If he tells his wife he cheated and that it's all over, goodbye doesn't everyone win?

The wife gets the truth (I realise not the full truth but enough to get the right result), the husband gets his dues and my best friends name is kept out of the mud.

 

I probably shouldn't manipulate the situation but that would be a pretty desirable outcome.

 

I don't know. The manipulation part doesn't sit well with me. Who is really to say what the best ending is, really? When really faced with infidelity, a very high percentage of betrayed spouses (80-90%) will at least make an initial attempt to forgive and reconcile. If he's allowed to downplay and minimize (which is just about guaranteed to happen), she may forgive him under false pretenses. That seems the most likely outcome to me. It's even more likely since he's going to come across as if he's made this great voluntary confession out of guilt when really he was just blackmailed.
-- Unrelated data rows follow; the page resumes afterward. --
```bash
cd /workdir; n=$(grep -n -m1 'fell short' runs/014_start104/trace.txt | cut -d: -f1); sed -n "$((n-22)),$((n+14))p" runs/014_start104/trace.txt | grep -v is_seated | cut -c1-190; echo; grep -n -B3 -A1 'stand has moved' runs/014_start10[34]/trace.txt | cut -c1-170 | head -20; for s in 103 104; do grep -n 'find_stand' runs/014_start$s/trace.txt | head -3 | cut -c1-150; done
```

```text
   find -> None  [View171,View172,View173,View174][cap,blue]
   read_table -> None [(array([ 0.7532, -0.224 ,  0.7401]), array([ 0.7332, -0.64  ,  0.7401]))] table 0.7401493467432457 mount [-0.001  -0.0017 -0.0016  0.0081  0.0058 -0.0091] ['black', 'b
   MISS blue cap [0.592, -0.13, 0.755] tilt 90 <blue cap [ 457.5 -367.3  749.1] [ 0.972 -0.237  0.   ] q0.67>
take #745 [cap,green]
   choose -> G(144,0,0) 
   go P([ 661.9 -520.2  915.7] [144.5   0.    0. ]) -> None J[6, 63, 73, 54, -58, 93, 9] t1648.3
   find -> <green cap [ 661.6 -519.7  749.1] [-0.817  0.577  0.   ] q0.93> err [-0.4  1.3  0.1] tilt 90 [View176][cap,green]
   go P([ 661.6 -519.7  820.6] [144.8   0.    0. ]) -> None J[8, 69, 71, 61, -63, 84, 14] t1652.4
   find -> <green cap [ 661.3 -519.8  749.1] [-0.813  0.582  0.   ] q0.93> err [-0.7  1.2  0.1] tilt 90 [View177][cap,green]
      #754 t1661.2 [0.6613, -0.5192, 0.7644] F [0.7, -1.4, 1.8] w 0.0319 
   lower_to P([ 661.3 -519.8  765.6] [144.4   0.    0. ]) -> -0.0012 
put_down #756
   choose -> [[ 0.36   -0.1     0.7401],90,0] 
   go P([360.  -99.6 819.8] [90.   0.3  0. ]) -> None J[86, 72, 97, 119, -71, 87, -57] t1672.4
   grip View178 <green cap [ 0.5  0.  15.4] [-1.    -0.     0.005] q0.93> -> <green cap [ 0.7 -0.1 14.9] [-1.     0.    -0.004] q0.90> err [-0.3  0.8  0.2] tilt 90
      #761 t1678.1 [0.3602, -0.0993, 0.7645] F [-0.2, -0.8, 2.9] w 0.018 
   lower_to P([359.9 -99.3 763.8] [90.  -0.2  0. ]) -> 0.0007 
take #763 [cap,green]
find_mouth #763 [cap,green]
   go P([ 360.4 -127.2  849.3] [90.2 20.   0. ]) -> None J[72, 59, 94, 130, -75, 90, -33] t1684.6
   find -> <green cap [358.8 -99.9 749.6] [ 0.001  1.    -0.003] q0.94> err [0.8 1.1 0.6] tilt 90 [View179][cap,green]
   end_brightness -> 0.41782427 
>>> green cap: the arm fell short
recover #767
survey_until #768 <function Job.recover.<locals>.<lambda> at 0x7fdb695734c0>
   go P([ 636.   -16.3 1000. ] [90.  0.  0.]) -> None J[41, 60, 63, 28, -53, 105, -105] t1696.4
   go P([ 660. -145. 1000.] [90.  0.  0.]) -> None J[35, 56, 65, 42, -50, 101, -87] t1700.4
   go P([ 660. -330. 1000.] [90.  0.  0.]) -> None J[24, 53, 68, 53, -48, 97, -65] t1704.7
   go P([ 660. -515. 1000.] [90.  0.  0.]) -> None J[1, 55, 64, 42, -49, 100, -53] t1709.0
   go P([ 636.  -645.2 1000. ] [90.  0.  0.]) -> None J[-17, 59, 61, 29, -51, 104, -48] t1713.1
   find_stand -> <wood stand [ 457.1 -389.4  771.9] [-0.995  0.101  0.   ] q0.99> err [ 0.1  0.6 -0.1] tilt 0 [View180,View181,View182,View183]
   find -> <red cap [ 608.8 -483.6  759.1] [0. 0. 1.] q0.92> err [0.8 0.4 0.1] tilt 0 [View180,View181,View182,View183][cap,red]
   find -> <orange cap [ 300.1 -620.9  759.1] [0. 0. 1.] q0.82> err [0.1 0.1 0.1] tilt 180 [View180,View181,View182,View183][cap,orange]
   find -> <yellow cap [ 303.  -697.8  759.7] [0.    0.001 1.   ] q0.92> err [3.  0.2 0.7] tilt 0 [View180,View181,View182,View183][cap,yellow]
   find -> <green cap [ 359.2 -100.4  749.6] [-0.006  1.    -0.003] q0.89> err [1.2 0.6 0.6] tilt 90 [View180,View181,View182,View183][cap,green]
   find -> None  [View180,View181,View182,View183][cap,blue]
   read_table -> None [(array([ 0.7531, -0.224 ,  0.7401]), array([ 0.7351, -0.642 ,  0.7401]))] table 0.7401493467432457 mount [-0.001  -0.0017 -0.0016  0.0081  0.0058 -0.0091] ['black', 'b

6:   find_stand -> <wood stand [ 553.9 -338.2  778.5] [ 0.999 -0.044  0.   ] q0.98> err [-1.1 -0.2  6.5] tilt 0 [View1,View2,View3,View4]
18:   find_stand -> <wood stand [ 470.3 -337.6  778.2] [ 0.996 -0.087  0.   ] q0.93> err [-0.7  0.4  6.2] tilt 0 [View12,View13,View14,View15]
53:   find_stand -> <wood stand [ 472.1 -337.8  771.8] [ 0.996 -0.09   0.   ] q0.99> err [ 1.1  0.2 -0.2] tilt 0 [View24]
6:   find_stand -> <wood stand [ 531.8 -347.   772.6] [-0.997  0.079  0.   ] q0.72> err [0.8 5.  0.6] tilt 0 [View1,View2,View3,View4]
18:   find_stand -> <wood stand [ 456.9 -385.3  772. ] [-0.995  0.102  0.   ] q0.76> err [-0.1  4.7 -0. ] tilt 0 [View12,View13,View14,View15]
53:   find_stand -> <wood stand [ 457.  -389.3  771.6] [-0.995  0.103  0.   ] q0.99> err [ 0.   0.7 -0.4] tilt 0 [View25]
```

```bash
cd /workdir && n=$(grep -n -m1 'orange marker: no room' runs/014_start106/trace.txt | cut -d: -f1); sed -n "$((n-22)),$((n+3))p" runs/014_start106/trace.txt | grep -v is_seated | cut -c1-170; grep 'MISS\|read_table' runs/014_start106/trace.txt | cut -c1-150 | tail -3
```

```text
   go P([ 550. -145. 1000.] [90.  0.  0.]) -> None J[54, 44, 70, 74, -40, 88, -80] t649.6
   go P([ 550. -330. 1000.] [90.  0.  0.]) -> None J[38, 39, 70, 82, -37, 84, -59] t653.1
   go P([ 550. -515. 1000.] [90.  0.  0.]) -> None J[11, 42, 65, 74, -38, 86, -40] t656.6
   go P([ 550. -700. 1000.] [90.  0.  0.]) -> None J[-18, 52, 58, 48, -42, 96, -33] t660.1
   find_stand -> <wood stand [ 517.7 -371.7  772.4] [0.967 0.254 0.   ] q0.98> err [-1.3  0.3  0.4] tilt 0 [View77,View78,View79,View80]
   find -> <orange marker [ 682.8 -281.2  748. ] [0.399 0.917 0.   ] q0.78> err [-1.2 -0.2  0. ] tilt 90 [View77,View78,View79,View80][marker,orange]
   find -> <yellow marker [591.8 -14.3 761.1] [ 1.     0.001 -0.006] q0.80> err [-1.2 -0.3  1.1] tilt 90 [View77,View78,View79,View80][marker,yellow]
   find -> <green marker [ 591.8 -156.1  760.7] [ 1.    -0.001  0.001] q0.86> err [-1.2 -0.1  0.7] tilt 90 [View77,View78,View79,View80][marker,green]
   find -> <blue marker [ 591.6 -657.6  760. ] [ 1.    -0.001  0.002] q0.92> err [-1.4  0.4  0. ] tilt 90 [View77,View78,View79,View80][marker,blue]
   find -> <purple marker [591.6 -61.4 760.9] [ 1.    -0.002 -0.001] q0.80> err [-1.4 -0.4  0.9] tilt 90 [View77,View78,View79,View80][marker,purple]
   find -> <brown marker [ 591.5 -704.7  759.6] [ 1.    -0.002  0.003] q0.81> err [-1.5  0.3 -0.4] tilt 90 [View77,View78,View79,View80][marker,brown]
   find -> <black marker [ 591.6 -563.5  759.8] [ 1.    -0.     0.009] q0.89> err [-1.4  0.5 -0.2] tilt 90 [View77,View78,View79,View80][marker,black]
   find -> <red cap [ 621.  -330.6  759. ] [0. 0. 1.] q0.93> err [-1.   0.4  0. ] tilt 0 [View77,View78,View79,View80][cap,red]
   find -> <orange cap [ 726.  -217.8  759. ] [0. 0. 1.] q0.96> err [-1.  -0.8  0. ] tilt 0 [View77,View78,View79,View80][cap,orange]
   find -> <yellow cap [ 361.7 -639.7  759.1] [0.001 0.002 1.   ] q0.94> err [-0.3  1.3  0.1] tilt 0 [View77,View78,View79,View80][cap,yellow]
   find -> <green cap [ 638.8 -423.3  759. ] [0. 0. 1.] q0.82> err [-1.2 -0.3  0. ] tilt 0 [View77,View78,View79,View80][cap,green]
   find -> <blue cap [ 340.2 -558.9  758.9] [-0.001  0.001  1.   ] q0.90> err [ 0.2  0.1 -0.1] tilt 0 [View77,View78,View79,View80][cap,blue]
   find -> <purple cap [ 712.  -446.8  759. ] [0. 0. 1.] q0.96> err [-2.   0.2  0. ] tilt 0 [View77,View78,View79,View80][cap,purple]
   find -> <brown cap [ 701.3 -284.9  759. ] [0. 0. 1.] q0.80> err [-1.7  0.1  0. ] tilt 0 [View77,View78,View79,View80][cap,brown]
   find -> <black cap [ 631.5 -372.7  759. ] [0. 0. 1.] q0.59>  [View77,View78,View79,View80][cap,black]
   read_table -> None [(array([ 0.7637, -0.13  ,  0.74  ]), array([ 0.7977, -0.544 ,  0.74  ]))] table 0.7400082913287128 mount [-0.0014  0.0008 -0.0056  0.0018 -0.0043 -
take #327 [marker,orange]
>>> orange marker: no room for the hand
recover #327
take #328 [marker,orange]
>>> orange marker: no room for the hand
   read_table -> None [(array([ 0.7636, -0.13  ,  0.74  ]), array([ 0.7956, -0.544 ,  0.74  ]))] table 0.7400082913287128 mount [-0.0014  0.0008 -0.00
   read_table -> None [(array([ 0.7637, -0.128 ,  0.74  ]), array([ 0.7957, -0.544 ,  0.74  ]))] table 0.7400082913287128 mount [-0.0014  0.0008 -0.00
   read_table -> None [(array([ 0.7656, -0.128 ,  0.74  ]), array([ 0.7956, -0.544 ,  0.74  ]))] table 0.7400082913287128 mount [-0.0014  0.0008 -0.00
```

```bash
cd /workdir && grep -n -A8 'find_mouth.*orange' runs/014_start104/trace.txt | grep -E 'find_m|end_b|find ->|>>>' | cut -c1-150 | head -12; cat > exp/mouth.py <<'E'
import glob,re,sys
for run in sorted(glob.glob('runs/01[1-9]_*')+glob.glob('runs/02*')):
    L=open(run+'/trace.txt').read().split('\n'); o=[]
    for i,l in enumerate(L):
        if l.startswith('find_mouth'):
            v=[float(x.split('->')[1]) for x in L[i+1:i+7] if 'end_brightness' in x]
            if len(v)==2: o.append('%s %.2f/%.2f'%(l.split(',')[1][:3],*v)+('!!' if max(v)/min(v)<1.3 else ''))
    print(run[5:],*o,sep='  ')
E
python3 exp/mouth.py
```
Ultimately, how would you really even know if he told her anything? It's not like she would have to report-out to you what he said.

 

Personally I think the best approach is to give both women the truth (and proof) and then support them in whatever decisions they want to make. It gives them the right to make a truly informed choice. They could be unwittingly attached to long-term serial cheaters (which happens a lot when they get away with it), get exposed to STDs, and be making decisions with lifelong implications (like marriage, buying a home, having children).

 

Forgive me if I sound like I'm harping. I don't mean that at all. Your deceased friend really left you in a quandry, one that you didn't ask for. I empathize with you and am just trying to offer an objective third party point of view. I tend to agree with Hobbes that she wanted you to act as her conscience when she lacked the courage to do it herself. At the end of the day, it's your choice to decide what you think is best and live with that decision.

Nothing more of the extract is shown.